Senior Quality Validation Engineer - Katalyst Healthcares & Life Sciences

• Plans, implements a robust cleaning and sanitization program by authoring and leading the sanitization Validation Program for all products and product contact equipment.
• Leads the execution of the cleaning and sanitization validations by authoring protocols, hands on execution of the protocols and authoring the final report
• Ensures that deliverables are carried out in a timely and compliant manner.
• Author or update SOP's to support the cleaning the sanitization program.
• Lead the training for the processing and packaging personal on the execution of the cleaning and sanitation SOP's
• Supports the Sr. Quality Manager during external and regulatory audits.
• Leads the activities related to investigations for Micro OOS's, initiates and follows-up on the implementation of corrective actions
• Subject Matter Expert in the field of Cleaning and sensitization program & Validations
• Leads the personal Hygiene program to ensure proper PPE's for the site are appropriate for each area of the facility and ensuring cGMP's are followed and adhered to.
• Support the Cleaning & Sanitization processing and packaging personal
• Reviews performances of Cleaning and Sanitization program in regard to the achievement of goals, objectives and key result areas.
• Designs, develops and evaluates plans for projects/studies/investigations/reviews.
• Completely responsible for planning and execution of all tasks needed to the execution of the cleaning validations.
• Seeks advice on planning from management when there are priority conflicts.
• Able to make independent contributions to the development of new technologies, developing and revising methods and procedures to assure compliance with applicable regulations; carries out technical and administrative duties as assigned.
• Trains on new and existing procedures, techniques and governmental regulations as directed by management.

Requirements:

• BS degree in Biology, Chemistry, Microbiology, Biochemistry or relevant science discipline 8 years of relevant Quality experience preferably in the pharmaceutical industry.
• MS degree in Biology, Chemistry, Microbiology, Biochemistry or relevant science discipline 6 years of relevant Quality experience preferably in the /pharmaceutical industry.
• Strong background in Cleaning and sanitization program and validations
• Mentor/trains in routine procedures demonstrating expertise.
• Extensive practical and solid theoretical knowledge of applicable compliance guidelines of the FDA or other regulatory bodies; and relevant Fareva SOPs.
• In addition to high technical competence, understands and can articulate the scientific/regulatory principles that underlie practices and guide future projects/studies/reviews development.

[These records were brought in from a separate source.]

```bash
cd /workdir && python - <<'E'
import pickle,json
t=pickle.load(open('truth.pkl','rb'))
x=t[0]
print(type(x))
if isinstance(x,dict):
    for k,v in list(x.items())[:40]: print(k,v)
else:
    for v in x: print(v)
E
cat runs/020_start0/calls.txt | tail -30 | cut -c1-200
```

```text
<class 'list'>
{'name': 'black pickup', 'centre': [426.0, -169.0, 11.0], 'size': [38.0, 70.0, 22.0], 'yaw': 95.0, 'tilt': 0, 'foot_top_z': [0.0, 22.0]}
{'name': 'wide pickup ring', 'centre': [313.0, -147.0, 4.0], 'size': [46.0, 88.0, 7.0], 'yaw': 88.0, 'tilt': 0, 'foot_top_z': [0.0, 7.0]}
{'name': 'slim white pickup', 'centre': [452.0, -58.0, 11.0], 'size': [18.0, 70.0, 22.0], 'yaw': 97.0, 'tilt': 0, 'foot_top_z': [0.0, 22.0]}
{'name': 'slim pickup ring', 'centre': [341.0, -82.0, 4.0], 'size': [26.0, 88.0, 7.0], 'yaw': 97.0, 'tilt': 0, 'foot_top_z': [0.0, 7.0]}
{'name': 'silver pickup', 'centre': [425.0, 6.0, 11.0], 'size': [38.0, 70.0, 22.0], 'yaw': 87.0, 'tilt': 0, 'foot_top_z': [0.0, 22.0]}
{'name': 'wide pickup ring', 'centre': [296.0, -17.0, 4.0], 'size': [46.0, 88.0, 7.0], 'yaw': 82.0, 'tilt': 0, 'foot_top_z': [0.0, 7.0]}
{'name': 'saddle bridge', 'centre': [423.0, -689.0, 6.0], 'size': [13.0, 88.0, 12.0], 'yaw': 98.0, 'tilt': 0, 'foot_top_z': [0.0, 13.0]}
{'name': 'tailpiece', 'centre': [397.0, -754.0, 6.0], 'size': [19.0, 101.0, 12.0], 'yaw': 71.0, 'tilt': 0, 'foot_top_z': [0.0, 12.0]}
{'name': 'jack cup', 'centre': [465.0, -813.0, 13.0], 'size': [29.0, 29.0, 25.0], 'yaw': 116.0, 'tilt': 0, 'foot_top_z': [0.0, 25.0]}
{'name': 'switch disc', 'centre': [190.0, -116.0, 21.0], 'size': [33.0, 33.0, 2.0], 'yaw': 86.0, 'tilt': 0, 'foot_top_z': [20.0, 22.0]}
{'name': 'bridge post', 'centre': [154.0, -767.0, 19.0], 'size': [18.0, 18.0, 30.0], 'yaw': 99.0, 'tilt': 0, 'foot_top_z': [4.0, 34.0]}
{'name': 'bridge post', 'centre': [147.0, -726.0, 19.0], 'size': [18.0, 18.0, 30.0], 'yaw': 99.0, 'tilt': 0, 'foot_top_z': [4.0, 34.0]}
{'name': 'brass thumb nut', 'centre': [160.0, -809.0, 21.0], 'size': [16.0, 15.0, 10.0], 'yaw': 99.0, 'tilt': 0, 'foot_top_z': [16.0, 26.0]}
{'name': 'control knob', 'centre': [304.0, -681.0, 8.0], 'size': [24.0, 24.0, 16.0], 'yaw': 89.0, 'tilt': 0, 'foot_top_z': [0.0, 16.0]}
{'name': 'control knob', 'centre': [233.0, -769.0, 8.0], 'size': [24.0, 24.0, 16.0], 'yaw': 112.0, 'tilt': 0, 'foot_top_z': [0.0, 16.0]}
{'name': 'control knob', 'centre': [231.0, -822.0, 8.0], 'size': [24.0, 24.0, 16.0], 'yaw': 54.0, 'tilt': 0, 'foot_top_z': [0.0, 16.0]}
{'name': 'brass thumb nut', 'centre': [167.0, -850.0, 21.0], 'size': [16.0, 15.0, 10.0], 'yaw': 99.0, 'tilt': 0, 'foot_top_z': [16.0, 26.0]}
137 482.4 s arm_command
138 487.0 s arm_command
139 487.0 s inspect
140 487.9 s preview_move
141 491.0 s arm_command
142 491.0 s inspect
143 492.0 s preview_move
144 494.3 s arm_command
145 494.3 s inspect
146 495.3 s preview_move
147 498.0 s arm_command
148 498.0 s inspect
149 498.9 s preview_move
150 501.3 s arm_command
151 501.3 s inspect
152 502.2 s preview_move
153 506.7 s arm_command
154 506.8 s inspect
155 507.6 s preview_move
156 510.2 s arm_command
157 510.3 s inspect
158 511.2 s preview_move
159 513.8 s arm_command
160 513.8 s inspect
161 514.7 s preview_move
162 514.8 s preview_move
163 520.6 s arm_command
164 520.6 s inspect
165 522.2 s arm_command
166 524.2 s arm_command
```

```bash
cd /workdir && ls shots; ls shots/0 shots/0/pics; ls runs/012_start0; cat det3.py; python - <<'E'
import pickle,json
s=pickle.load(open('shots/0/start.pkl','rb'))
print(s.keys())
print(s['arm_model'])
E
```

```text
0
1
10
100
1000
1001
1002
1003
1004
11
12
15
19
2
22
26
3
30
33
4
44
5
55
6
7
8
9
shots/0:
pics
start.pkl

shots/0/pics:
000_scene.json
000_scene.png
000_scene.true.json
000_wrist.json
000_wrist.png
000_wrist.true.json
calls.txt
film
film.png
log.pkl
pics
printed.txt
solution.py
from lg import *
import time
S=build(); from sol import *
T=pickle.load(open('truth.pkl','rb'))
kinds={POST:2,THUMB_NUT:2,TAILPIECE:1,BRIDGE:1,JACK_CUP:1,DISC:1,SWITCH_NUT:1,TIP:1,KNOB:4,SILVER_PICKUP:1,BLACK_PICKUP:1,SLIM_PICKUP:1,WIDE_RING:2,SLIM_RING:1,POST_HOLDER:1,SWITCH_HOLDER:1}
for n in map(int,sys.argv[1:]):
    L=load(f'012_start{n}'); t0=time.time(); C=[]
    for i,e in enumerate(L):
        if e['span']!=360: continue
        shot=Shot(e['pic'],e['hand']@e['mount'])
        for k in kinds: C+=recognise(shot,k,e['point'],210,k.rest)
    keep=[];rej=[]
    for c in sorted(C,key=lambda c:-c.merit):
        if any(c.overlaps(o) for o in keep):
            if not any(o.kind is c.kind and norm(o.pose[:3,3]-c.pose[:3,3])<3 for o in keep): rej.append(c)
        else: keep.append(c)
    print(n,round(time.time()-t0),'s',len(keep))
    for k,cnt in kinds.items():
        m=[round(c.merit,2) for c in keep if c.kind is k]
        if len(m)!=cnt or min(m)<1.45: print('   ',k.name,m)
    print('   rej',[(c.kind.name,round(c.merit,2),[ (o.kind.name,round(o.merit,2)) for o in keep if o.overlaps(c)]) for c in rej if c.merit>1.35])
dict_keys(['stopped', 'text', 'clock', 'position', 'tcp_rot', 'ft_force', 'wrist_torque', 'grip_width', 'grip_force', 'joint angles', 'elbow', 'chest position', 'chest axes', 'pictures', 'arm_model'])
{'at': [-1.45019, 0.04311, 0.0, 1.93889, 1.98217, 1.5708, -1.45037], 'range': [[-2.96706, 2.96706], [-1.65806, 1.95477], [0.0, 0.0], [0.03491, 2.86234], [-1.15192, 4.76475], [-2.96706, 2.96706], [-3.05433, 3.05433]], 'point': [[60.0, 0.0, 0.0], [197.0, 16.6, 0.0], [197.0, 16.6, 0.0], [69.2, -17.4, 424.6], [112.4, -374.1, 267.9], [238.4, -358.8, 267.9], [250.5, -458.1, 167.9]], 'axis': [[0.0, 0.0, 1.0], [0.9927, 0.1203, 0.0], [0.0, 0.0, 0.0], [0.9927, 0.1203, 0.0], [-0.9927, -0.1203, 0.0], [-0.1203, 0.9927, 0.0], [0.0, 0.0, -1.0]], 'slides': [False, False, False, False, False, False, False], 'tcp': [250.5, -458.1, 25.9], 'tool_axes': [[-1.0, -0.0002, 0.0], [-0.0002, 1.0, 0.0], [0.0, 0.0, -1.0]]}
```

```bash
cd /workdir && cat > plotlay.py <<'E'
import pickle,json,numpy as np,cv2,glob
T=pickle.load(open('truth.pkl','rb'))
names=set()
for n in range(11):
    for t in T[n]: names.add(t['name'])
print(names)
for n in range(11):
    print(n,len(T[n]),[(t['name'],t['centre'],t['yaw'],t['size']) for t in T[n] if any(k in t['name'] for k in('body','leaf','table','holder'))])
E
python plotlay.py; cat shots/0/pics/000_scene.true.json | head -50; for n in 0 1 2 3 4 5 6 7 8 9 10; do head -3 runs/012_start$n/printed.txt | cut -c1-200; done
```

Continues to expand breadth of technical expertise.
• Ability to interpret and document results according to standard operating procedures using all Quality Systems guidelines.
• Demonstrated ability to independently develop, document and troubleshoot methods of moderate complexity.
• Ability to lead teams from work cross functional areas
• Ability to provide equipment and procedure training and to share technical expertise with less experienced colleagues to solve problems.
• Can independently design and carry out a series of studies/reviews to solve a problem or evaluate a process/procedure. Solutions may involve the development of new techniques and procedures. Uses literature and colleagues as resources to solve problems.